It’s early in the week and all you can do is wait for the weekend to get here. Well, it’s not all you can do. You can daydream and plan and tell others about the awesome plans you have made. You can trudge through the mundane job before you, with the hope of something better to come; whether it be the lake, the beach, a date or a night out with friends. This is how we live our weeks. Ease of labor is made possible by the promise of a break from it. Monday through Friday we walk through the valley of the shadow of work and school. When Friday comes, we enjoy the good news of the clock, world without end. Till then, we manage by enjoying happy hours, long lunches and a good film but we are wanting something else entirely different from the work week.

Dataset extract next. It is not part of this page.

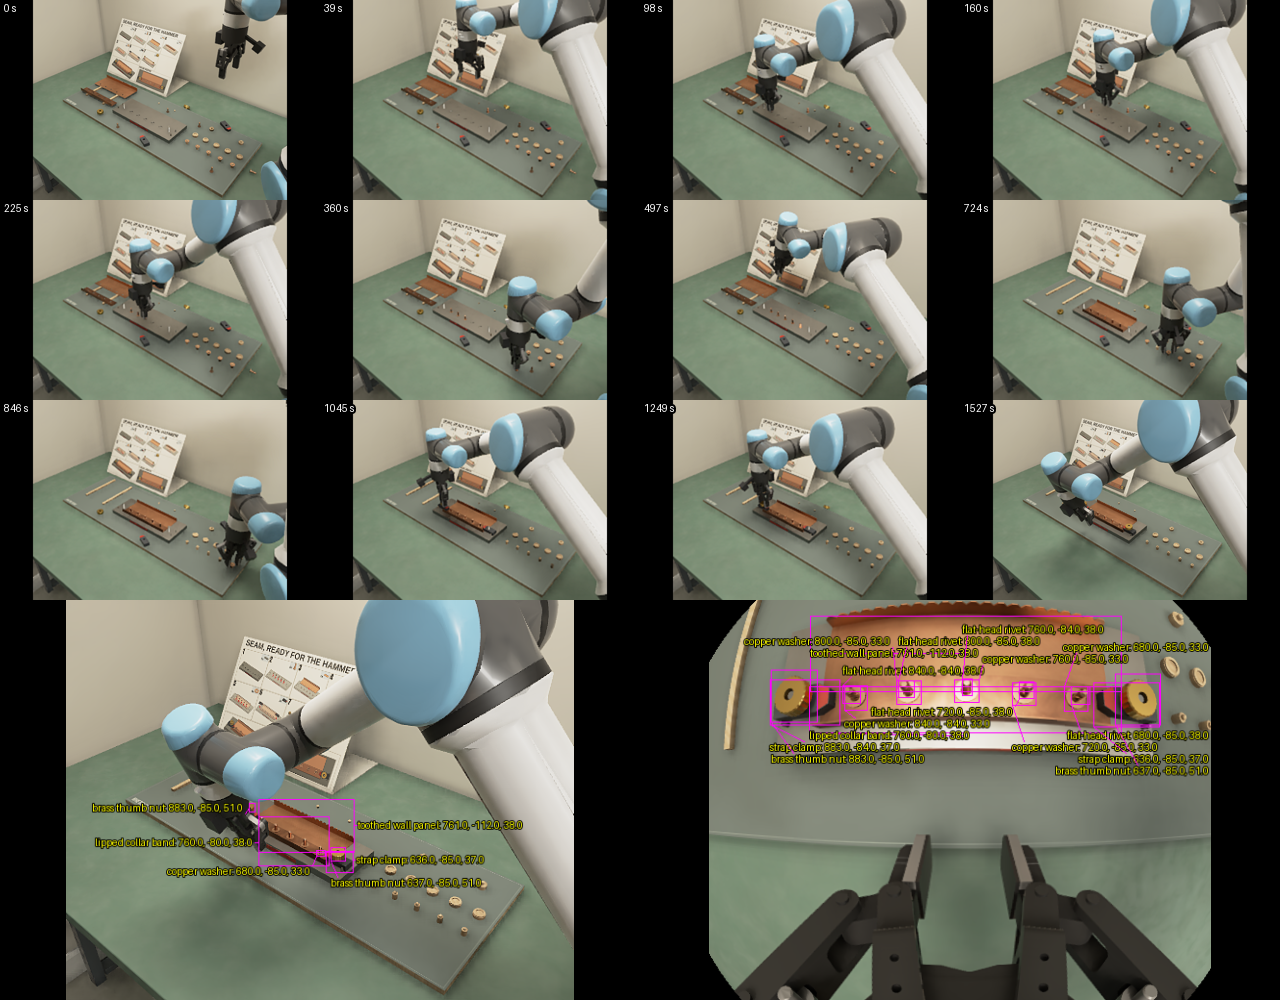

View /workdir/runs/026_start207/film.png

And we most likely have a spirituality in the same vein. We eagerly await doing spiritual things and being involved with spiritual enterprises. We look to the future. We look away to something outside of what we are doing. Regardless of where we are and what we happen to be doing, we must wait for something else or be somewhere else to have a spiritually significant moment. It is here, we are believing the gospel of something else entirely.
There is one understandable reason for this. The gospel is in fact something else entirely. It is entirely outside of our opinions, for the good news of the Kingdom is out there regardless of our belief in it. Also, the gospel is the message of God working and rescuing and changing us because we cannot do it ourselves.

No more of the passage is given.